On December 29, 1967, the plaintiff filed a complaint for divorce in DuPage County. He alleged that he was an actual resident of that county but did not state the period of his residence. The grounds for the divorce in the original complaint were both mental cruelty and habitual drunkenness. In January, 1968, the defendant appeared and answered the complaint and also filed a counterclaim for separate maintenance on grounds of desertion. Ultimately the counterclaim was amended to seek a divorce.

On April 3, 1968, plaintiff filed an amended complaint for divorce alleging that he and defendant had been residents of the State of Illinois since July 7, 1967, and further charging grounds of mental cruelty in that the defendant had been a habitual alcoholic for a period of fifteen years and as a result of her alcoholism had forged numerous checks, had required the calling of police, the eviction of plaintiff from certain premises and the causing of such indebtedness on the part of the plaintiff as to force him into bankruptcy.

The trial court, sitting without a jury, heard numerous witnesses and at the conclusion of the proofs found that the defendant was “a chronic alcoholic, has been for the past ten years.” The trial court then ordered that the divorce would be granted to the plaintiff on the grounds of habitual intoxication, that the counterclaim of the defendant would be denied, and that the custody of the minor children of the parties would be vested in the plaintiff.

This appeal followed raising five issues. First, that the decree was void because the trial court lacked jurisdiction. Second, that the one-year residence requirement of section 2 of the Divorce Act (111 Rev Stats 1967, c 40, § 3) had not been met. Third, that the charge of mental cruelty in the amended complaint and the findings of the trial court that the decree would be granted on grounds of habitual intoxication were at variance and fatally defective. Fourth, that the defense of recrimination had been proven and consequently barred the divorce and, finally, that the trial court erred in granting custody of the minors to the plaintiff.

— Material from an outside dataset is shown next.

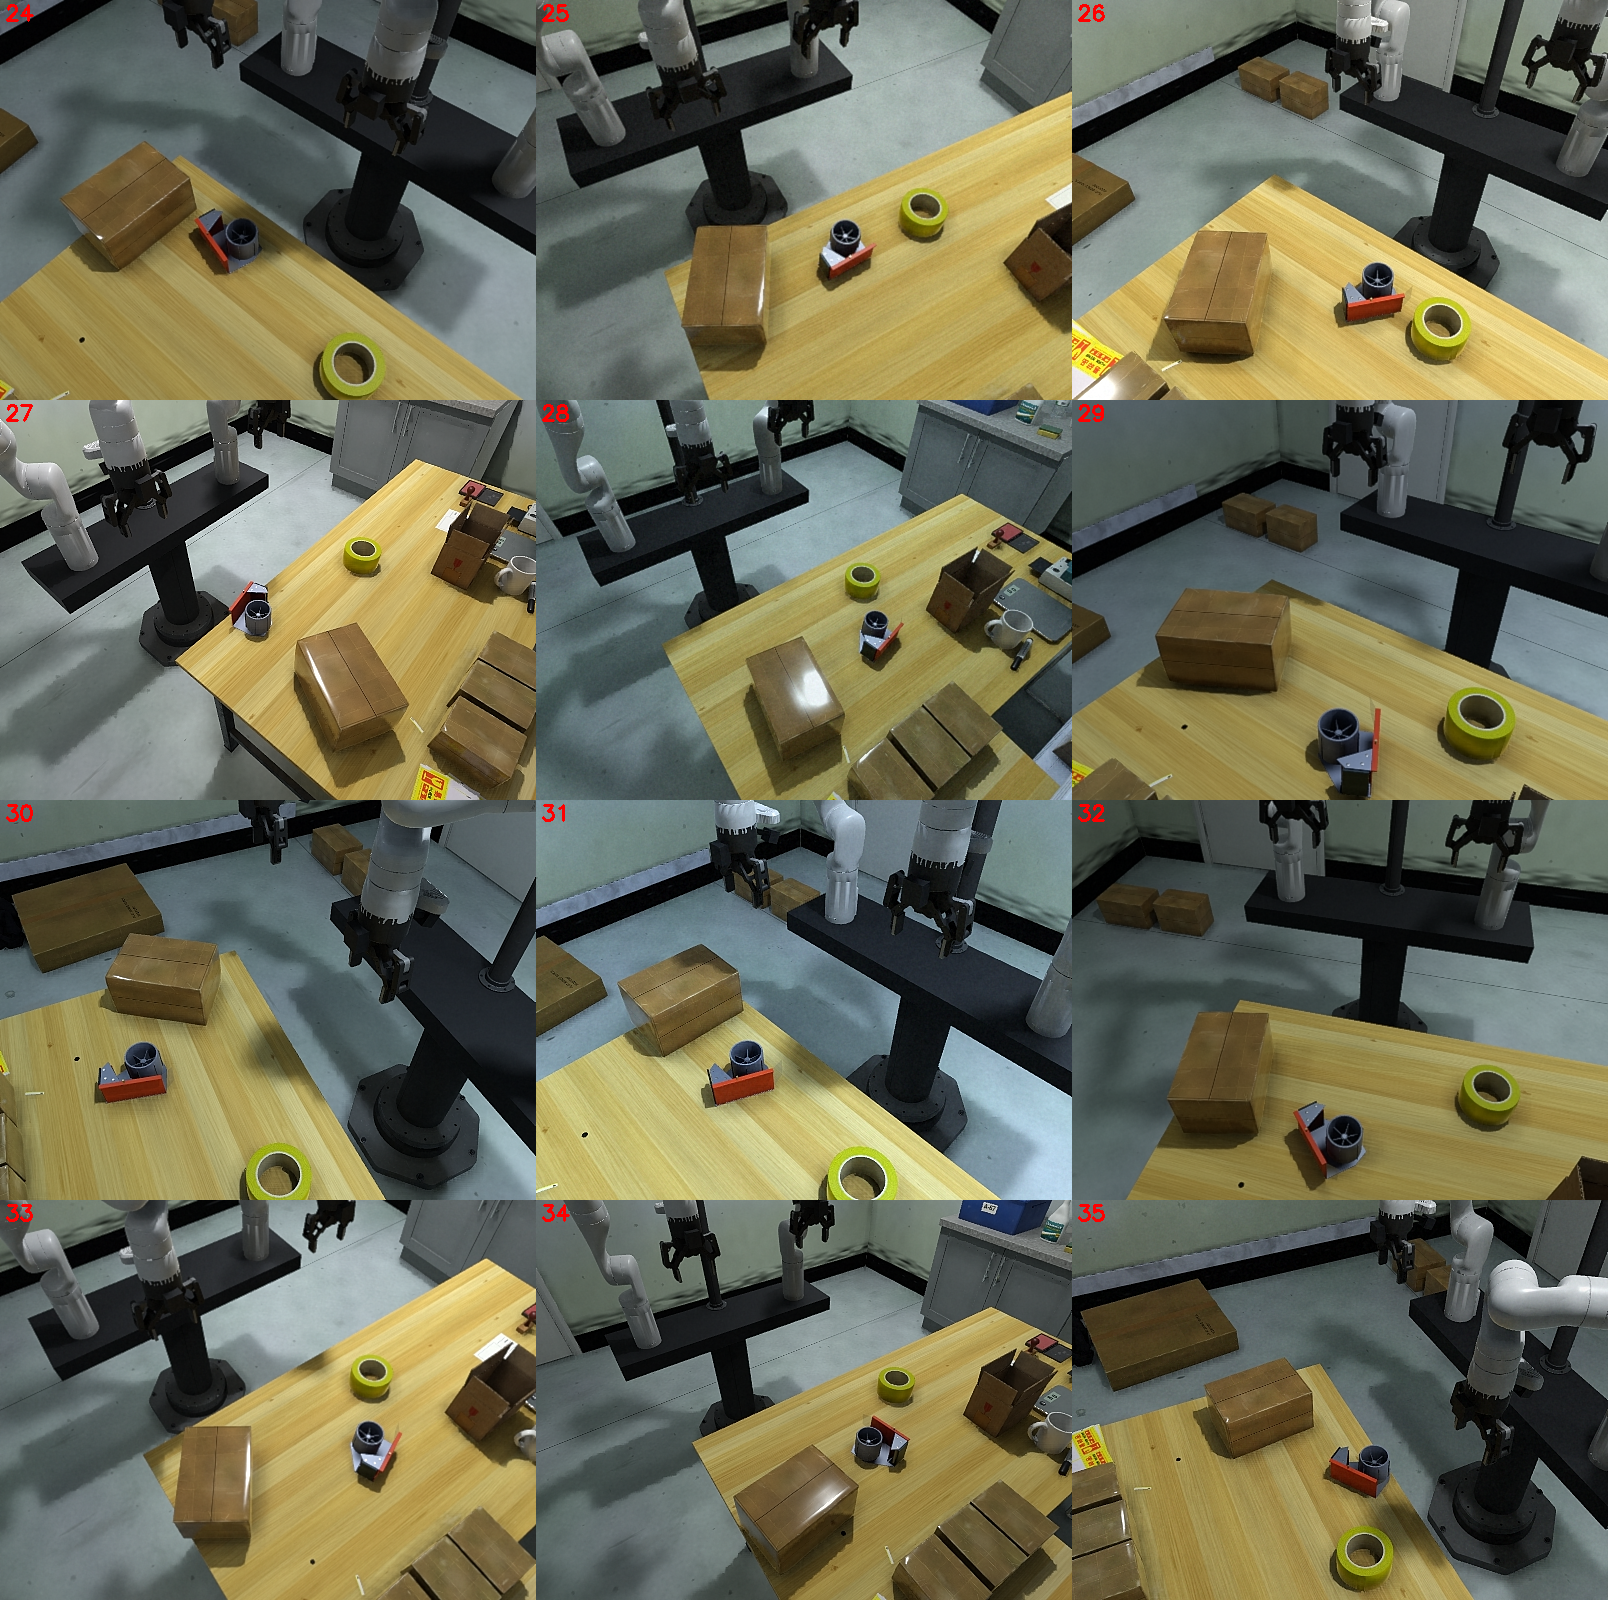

Our examination of the case leads us to the conclusion that the trial court was correct and that it should be affirmed.

There is no need for us to detail the lengthy record of alcoholism exhibited in this case. Suffice it is to say, the trial court’s findings that the defendant was a chronic alcoholic and had been for at least ten years before the trial is amply supported in the record.

The more difficult problem in this case arises over the fact that section 2 of the Divorce Act, supra, requires that a plaintiff be a resident of this State for one year prior to bringing a suit for divorce or a resident of this State for six months provided the grounds for divorce occurred within the State.

When the original complaint was filed, the plaintiff had not been a resident of Illinois for six months, and when the amended complaint was filed he had been a resident of Illinois for six months, but not for one year.

While the defendant answered instead of raising the question of jurisdiction, and thereby vested the court with jurisdiction over her person, the parties would not have power to vest the court with jurisdiction over the subject matter. However, subsequently and after the plaintiff had been a resident of Illinois for at least six months, an amended complaint was filed alleging grounds of mental cruelty and specifically referring to a long period of intoxication.

Assuming the plaintiff has been within the state for 6 months but not for one year, the question then becomes, may a ground for divorce which has a time period for its basis, ripen into a cause of action when only the latter portion of that time period occurred within the State of Illinois and the original inception occurred without this State?

In the early case of Ashbaugh v. Ashbaugh, 17 Ill 476, 477 (1856), the inception of desertion actually occurred between husband and wife in Canada. The period of desertion became complete while the defendant resided in Illinois. The Supreme Court held that the plaintiff could obtain a divorce here in Illinois because the grounds of desertion had become complete while the defendant was a resident of this State.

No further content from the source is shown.